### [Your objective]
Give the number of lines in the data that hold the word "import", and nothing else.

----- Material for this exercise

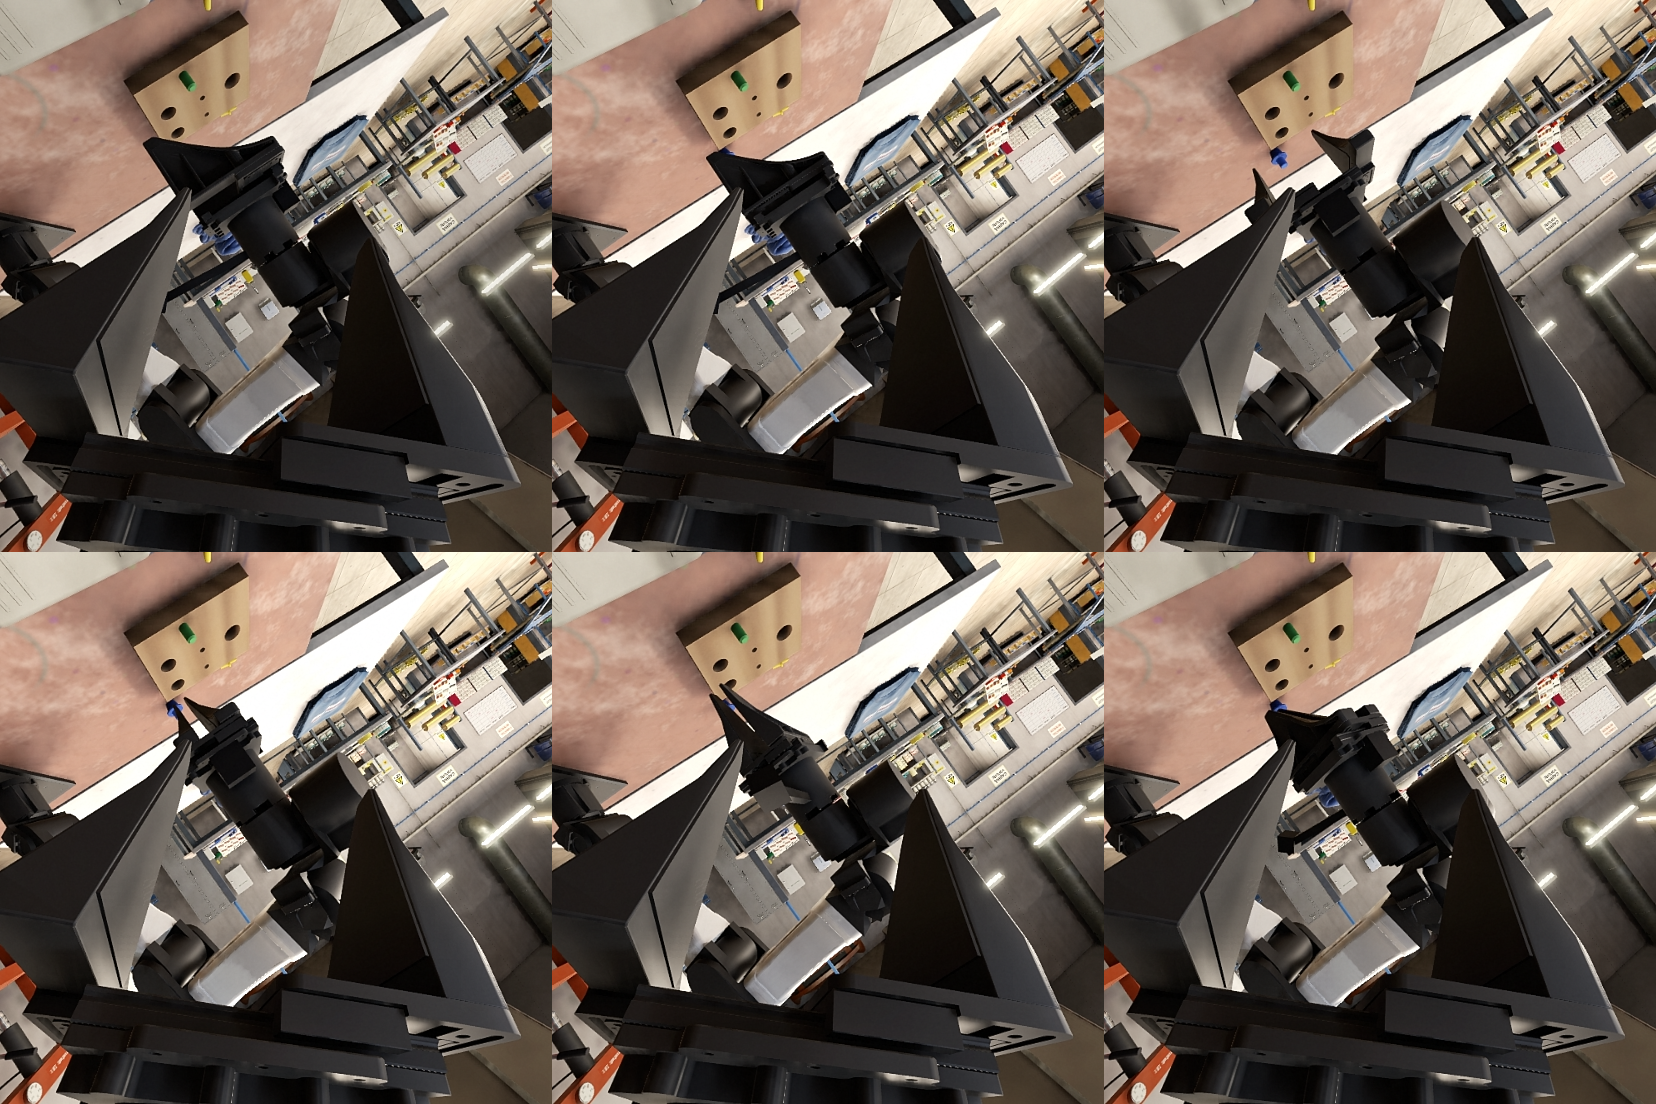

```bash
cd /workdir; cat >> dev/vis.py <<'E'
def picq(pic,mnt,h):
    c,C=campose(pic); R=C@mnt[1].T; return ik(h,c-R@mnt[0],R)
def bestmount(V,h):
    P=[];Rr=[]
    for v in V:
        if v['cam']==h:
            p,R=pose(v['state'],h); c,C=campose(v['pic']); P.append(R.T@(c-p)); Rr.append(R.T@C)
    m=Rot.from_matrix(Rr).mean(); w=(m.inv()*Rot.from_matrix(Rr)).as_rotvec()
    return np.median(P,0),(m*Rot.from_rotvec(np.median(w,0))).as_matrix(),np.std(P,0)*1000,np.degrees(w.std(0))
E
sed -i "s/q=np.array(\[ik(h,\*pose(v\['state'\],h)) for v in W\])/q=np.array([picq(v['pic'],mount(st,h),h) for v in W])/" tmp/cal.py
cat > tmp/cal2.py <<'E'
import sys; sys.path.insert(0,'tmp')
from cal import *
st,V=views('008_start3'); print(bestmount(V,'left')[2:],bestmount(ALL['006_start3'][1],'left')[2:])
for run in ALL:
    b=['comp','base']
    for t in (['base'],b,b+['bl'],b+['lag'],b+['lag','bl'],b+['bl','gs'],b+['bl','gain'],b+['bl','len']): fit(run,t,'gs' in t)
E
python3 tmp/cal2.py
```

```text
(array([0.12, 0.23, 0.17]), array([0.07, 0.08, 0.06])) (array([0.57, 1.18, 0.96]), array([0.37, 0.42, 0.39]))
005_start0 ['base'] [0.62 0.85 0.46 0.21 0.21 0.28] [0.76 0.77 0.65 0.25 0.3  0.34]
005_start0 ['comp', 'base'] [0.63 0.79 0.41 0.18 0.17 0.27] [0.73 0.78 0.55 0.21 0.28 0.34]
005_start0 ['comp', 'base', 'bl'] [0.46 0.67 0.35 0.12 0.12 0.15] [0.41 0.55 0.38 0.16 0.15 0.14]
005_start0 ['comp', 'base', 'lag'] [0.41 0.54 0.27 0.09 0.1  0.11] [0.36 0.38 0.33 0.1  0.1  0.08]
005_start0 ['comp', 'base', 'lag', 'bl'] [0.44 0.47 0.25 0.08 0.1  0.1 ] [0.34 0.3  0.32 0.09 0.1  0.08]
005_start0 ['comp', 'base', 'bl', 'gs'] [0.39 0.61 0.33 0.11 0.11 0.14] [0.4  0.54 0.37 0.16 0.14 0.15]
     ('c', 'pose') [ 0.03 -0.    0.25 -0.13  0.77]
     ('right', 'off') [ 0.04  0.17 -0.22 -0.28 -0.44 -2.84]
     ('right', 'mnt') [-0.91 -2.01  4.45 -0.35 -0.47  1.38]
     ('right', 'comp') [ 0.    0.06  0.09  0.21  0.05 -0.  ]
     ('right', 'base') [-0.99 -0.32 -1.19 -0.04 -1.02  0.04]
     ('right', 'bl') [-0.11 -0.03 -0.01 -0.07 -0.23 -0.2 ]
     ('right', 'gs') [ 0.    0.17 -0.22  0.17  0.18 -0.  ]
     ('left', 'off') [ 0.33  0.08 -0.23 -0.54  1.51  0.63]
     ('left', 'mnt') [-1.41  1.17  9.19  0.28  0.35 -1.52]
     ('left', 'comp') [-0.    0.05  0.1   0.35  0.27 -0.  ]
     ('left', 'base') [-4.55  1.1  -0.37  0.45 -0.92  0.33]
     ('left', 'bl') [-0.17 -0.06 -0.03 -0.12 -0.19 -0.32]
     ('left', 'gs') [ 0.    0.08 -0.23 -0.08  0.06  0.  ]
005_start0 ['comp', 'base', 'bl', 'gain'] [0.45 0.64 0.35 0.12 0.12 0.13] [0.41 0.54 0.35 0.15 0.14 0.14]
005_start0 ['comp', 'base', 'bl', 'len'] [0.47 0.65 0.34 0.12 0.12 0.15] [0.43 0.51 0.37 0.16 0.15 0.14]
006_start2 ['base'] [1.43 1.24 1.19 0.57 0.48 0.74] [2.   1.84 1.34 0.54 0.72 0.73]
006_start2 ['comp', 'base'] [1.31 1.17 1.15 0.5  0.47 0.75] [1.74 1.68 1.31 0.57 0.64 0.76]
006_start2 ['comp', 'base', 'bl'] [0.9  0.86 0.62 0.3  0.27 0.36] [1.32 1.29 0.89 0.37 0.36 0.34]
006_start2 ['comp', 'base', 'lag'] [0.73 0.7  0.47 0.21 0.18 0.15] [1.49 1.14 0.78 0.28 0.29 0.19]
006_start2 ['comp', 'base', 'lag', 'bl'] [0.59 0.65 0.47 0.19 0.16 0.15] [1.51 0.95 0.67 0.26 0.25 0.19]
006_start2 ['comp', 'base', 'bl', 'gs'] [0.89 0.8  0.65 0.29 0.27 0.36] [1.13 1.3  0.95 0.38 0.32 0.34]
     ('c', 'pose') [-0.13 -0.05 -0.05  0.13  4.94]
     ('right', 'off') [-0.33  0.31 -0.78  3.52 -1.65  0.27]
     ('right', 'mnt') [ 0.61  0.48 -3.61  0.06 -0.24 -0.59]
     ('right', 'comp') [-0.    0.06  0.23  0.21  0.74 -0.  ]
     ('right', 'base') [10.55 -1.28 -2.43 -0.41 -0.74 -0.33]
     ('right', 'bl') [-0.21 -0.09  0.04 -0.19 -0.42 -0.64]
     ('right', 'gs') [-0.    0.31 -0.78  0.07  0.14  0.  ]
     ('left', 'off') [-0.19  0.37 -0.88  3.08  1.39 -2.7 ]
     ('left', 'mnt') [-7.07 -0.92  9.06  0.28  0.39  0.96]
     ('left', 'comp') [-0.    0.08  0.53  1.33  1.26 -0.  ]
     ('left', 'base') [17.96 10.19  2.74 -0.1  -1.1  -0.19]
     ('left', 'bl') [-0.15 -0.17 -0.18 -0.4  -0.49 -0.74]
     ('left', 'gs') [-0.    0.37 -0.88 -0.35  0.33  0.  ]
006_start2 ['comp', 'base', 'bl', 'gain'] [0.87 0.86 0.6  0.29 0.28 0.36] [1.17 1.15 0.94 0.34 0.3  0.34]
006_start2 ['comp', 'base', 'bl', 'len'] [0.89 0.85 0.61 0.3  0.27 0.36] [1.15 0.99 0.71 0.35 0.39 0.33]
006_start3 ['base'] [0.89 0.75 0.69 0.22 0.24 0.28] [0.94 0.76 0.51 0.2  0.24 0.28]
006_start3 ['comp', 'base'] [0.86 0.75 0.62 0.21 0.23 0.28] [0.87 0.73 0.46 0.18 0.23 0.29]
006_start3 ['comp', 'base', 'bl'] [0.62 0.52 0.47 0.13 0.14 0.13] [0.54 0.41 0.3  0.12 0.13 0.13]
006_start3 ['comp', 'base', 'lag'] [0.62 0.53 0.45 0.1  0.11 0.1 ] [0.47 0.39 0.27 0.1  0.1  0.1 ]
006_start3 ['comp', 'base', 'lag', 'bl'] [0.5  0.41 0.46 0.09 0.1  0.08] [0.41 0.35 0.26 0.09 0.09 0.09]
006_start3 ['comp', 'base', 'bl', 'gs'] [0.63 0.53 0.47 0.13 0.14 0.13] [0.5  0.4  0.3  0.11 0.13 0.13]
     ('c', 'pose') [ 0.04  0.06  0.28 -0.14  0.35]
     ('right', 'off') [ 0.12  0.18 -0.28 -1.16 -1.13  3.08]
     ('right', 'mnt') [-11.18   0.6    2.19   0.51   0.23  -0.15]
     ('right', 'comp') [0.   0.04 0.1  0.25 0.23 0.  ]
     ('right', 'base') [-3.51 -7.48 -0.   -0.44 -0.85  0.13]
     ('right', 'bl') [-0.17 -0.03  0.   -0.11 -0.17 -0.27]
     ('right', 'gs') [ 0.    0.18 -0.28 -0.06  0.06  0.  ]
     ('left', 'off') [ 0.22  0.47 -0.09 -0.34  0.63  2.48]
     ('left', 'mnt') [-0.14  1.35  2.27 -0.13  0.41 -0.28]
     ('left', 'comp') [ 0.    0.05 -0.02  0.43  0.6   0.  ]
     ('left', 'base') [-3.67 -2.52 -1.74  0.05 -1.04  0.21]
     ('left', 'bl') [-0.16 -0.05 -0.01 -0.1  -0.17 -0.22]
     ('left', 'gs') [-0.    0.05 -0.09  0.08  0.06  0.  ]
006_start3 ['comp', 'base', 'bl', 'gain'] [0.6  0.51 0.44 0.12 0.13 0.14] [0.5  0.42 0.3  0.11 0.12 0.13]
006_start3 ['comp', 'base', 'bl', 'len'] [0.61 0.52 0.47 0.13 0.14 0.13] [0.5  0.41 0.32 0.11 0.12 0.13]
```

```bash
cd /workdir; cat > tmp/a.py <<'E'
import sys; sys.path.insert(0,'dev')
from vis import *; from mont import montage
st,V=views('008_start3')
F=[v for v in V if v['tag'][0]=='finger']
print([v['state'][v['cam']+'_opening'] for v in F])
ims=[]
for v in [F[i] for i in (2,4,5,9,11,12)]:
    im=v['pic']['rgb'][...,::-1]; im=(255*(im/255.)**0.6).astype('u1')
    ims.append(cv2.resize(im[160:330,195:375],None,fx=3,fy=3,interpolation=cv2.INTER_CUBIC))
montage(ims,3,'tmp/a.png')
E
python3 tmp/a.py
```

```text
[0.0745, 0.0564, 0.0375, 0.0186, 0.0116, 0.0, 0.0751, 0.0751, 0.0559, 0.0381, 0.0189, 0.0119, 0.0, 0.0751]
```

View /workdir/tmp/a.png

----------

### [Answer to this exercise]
4